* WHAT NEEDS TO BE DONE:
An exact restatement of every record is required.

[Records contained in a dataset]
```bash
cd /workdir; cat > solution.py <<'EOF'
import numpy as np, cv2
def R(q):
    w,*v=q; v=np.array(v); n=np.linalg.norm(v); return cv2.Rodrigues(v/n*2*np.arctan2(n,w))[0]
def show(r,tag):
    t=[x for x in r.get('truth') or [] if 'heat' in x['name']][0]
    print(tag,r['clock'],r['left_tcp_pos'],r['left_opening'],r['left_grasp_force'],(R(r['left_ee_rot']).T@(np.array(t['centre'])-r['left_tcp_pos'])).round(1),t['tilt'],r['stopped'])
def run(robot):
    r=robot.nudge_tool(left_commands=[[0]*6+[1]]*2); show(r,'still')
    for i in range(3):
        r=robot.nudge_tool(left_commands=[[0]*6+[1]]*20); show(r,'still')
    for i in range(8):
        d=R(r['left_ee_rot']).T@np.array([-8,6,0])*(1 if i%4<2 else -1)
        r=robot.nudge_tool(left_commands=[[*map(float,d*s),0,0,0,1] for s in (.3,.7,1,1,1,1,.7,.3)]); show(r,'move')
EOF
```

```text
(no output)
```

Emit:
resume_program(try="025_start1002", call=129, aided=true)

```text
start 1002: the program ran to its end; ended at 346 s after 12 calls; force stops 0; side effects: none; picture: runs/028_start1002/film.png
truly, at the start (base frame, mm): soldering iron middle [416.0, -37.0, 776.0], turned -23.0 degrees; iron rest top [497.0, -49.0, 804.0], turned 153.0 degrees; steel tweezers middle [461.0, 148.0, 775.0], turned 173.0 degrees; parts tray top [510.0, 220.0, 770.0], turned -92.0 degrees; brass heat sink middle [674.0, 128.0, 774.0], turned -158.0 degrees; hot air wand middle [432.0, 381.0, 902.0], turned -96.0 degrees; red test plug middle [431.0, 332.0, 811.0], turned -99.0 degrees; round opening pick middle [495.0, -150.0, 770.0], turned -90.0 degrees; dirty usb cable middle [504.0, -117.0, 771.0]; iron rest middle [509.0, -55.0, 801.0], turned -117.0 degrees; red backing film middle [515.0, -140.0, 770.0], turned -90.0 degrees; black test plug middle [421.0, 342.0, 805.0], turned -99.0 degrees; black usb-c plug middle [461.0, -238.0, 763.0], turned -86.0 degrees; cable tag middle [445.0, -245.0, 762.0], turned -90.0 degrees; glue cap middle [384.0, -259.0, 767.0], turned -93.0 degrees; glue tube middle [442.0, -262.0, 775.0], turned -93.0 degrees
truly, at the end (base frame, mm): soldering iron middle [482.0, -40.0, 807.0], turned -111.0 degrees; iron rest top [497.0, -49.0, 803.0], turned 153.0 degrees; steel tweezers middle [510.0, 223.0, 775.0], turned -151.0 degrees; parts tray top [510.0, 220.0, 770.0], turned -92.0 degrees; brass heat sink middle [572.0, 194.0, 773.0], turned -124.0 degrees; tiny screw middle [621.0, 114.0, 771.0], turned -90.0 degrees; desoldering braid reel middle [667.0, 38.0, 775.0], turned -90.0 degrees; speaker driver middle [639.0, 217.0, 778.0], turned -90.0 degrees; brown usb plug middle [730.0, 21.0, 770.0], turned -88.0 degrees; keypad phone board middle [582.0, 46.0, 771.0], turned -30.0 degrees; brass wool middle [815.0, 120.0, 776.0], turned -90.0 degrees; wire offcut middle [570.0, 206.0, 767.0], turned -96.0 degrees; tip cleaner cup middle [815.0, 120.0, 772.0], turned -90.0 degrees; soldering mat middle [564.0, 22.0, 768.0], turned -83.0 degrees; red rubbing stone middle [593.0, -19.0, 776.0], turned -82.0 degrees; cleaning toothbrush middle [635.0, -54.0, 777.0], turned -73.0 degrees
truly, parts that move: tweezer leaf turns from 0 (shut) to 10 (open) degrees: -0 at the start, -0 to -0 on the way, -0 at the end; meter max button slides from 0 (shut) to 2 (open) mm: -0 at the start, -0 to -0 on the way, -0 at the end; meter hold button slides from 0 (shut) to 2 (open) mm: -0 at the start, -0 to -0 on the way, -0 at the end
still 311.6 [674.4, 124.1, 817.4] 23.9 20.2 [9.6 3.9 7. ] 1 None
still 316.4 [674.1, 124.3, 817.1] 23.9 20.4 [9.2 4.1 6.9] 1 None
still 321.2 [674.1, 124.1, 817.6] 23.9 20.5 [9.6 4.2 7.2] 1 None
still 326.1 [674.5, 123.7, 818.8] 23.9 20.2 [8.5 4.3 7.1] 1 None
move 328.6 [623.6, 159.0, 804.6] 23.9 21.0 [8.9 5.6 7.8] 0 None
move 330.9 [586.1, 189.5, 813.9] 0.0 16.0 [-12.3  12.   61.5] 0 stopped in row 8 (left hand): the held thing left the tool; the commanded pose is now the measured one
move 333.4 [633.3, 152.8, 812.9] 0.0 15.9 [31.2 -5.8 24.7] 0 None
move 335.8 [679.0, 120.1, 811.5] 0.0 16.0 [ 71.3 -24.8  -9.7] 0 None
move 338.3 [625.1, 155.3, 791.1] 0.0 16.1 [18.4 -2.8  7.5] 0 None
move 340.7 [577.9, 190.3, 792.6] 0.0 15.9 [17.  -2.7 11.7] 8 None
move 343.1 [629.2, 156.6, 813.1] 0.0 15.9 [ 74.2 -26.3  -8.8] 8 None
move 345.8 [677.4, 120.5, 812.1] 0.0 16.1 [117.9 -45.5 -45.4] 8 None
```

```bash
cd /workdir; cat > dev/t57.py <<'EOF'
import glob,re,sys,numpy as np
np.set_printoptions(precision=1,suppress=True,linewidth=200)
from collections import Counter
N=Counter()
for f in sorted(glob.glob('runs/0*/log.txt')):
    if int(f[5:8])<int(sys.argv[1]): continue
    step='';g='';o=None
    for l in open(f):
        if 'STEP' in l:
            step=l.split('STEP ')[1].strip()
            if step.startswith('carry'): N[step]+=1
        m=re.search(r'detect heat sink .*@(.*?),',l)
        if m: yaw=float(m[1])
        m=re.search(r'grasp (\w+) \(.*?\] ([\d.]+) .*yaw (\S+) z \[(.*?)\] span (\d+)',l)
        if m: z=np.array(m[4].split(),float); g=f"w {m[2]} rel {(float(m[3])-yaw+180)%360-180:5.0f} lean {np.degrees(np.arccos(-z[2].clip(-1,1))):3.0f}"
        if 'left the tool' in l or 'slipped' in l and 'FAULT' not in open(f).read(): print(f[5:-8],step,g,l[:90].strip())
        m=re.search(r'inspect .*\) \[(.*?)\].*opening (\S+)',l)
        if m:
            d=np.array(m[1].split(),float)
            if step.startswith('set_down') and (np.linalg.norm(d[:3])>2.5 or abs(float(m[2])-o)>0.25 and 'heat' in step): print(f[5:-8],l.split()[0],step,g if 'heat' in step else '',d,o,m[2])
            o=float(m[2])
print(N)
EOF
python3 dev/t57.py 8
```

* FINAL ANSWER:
```bash
cd /workdir; cat > solution.py <<'EOF'
import numpy as np, cv2
def R(q):
    w,*v=q; v=np.array(v); n=np.linalg.norm(v); return cv2.Rodrigues(v/n*2*np.arctan2(n,w))[0]
def show(r,tag):
    t=[x for x in r.get('truth') or [] if 'heat' in x['name']][0]
    print(tag,r['clock'],r['left_tcp_pos'],r['left_opening'],r['left_grasp_force'],(R(r['left_ee_rot']).T@(np.array(t['centre'])-r['left_tcp_pos'])).round(1),t['tilt'],r['stopped'])
def run(robot):
    r=robot.nudge_tool(left_commands=[[0]*6+[1]]*2); show(r,'still')
    for i in range(3):
        r=robot.nudge_tool(left_commands=[[0]*6+[1]]*20); show(r,'still')
    for i in range(8):
        d=R(r['left_ee_rot']).T@np.array([-8,6,0])*(1 if i%4<2 else -1)
        r=robot.nudge_tool(left_commands=[[*map(float,d*s),0,0,0,1] for s in (.3,.7,1,1,1,1,.7,.3)]); show(r,'move')
EOF
```

```text
(no output)
```

Emit:
resume_program(try="025_start1002", call=129, aided=true)

```text
start 1002: the program ran to its end; ended at 346 s after 12 calls; force stops 0; side effects: none; picture: runs/028_start1002/film.png
truly, at the start (base frame, mm): soldering iron middle [416.0, -37.0, 776.0], turned -23.0 degrees; iron rest top [497.0, -49.0, 804.0], turned 153.0 degrees; steel tweezers middle [461.0, 148.0, 775.0], turned 173.0 degrees; parts tray top [510.0, 220.0, 770.0], turned -92.0 degrees; brass heat sink middle [674.0, 128.0, 774.0], turned -158.0 degrees; hot air wand middle [432.0, 381.0, 902.0], turned -96.0 degrees; red test plug middle [431.0, 332.0, 811.0], turned -99.0 degrees; round opening pick middle [495.0, -150.0, 770.0], turned -90.0 degrees; dirty usb cable middle [504.0, -117.0, 771.0]; iron rest middle [509.0, -55.0, 801.0], turned -117.0 degrees; red backing film middle [515.0, -140.0, 770.0], turned -90.0 degrees; black test plug middle [421.0, 342.0, 805.0], turned -99.0 degrees; black usb-c plug middle [461.0, -238.0, 763.0], turned -86.0 degrees; cable tag middle [445.0, -245.0, 762.0], turned -90.0 degrees; glue cap middle [384.0, -259.0, 767.0], turned -93.0 degrees; glue tube middle [442.0, -262.0, 775.0], turned -93.0 degrees
truly, at the end (base frame, mm): soldering iron middle [482.0, -40.0, 807.0], turned -111.0 degrees; iron rest top [497.0, -49.0, 803.0], turned 153.0 degrees; steel tweezers middle [510.0, 223.0, 775.0], turned -151.0 degrees; parts tray top [510.0, 220.0, 770.0], turned -92.0 degrees; brass heat sink middle [572.0, 194.0, 773.0], turned -124.0 degrees; tiny screw middle [621.0, 114.0, 771.0], turned -90.0 degrees; desoldering braid reel middle [667.0, 38.0, 775.0], turned -90.0 degrees; speaker driver middle [639.0, 217.0, 778.0], turned -90.0 degrees; brown usb plug middle [730.0, 21.0, 770.0], turned -88.0 degrees; keypad phone board middle [582.0, 46.0, 771.0], turned -30.0 degrees; brass wool middle [815.0, 120.0, 776.0], turned -90.0 degrees; wire offcut middle [570.0, 206.0, 767.0], turned -96.0 degrees; tip cleaner cup middle [815.0, 120.0, 772.0], turned -90.0 degrees; soldering mat middle [564.0, 22.0, 768.0], turned -83.0 degrees; red rubbing stone middle [593.0, -19.0, 776.0], turned -82.0 degrees; cleaning toothbrush middle [635.0, -54.0, 777.0], turned -73.0 degrees
truly, parts that move: tweezer leaf turns from 0 (shut) to 10 (open) degrees: -0 at the start, -0 to -0 on the way, -0 at the end; meter max button slides from 0 (shut) to 2 (open) mm: -0 at the start, -0 to -0 on the way, -0 at the end; meter hold button slides from 0 (shut) to 2 (open) mm: -0 at the start, -0 to -0 on the way, -0 at the end
still 311.6 [674.4, 124.1, 817.4] 23.9 20.2 [9.6 3.9 7. ] 1 None
still 316.4 [674.1, 124.3, 817.1] 23.9 20.4 [9.2 4.1 6.9] 1 None
still 321.2 [674.1, 124.1, 817.6] 23.9 20.5 [9.6 4.2 7.2] 1 None
still 326.1 [674.5, 123.7, 818.8] 23.9 20.2 [8.5 4.3 7.1] 1 None
move 328.6 [623.6, 159.0, 804.6] 23.9 21.0 [8.9 5.6 7.8] 0 None
move 330.9 [586.1, 189.5, 813.9] 0.0 16.0 [-12.3  12.   61.5] 0 stopped in row 8 (left hand): the held thing left the tool; the commanded pose is now the measured one
move 333.4 [633.3, 152.8, 812.9] 0.0 15.9 [31.2 -5.8 24.7] 0 None
move 335.8 [679.0, 120.1, 811.5] 0.0 16.0 [ 71.3 -24.8  -9.7] 0 None
move 338.3 [625.1, 155.3, 791.1] 0.0 16.1 [18.4 -2.8  7.5] 0 None
move 340.7 [577.9, 190.3, 792.6] 0.0 15.9 [17.  -2.7 11.7] 8 None
move 343.1 [629.2, 156.6, 813.1] 0.0 15.9 [ 74.2 -26.3  -8.8] 8 None
move 345.8 [677.4, 120.5, 812.1] 0.0 16.1 [117.9 -45.5 -45.4] 8 None
```

```bash
cd /workdir; cat > dev/t57.py <<'EOF'
import glob,re,sys,numpy as np
np.set_printoptions(precision=1,suppress=True,linewidth=200)
from collections import Counter
N=Counter()
for f in sorted(glob.glob('runs/0*/log.txt')):
    if int(f[5:8])<int(sys.argv[1]): continue
    step='';g='';o=None
    for l in open(f):
        if 'STEP' in l:
            step=l.split('STEP ')[1].strip()
            if step.startswith('carry'): N[step]+=1
        m=re.search(r'detect heat sink .*@(.*?),',l)
        if m: yaw=float(m[1])
        m=re.search(r'grasp (\w+) \(.*?\] ([\d.]+) .*yaw (\S+) z \[(.*?)\] span (\d+)',l)
        if m: z=np.array(m[4].split(),float); g=f"w {m[2]} rel {(float(m[3])-yaw+180)%360-180:5.0f} lean {np.degrees(np.arccos(-z[2].clip(-1,1))):3.0f}"
        if 'left the tool' in l or 'slipped' in l and 'FAULT' not in open(f).read(): print(f[5:-8],step,g,l[:90].strip())
        m=re.search(r'inspect .*\) \[(.*?)\].*opening (\S+)',l)
        if m:
            d=np.array(m[1].split(),float)
            if step.startswith('set_down') and (np.linalg.norm(d[:3])>2.5 or abs(float(m[2])-o)>0.25 and 'heat' in step): print(f[5:-8],l.split()[0],step,g if 'heat' in step else '',d,o,m[2])
            o=float(m[2])
print(N)
EOF
python3 dev/t57.py 8
```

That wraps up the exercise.